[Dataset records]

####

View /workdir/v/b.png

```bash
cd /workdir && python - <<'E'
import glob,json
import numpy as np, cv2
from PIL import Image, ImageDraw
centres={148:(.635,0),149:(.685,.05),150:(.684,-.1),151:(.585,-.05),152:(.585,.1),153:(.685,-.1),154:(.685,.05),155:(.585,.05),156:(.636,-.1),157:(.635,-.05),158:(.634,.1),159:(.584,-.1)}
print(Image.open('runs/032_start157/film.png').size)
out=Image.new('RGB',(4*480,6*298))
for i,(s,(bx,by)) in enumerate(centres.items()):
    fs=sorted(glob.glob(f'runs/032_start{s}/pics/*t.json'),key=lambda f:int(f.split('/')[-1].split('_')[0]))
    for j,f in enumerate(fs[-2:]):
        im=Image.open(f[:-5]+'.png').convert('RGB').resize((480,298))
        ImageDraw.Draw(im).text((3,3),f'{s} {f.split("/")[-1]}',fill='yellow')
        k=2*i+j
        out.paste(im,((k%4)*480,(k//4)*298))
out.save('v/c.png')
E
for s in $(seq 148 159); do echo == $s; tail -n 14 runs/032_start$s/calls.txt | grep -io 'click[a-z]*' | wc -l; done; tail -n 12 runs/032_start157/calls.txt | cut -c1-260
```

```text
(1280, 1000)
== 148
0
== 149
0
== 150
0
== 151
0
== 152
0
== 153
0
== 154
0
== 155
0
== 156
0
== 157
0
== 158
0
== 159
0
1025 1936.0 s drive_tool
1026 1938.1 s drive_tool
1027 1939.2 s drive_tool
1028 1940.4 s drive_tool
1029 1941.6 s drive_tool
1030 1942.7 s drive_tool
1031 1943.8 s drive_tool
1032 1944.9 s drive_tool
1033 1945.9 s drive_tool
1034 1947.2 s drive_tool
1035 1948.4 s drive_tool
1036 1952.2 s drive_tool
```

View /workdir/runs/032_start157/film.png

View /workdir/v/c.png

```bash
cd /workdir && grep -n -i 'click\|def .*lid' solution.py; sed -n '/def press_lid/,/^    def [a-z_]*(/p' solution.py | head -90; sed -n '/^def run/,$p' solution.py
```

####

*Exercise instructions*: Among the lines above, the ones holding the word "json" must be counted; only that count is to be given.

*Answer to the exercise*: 2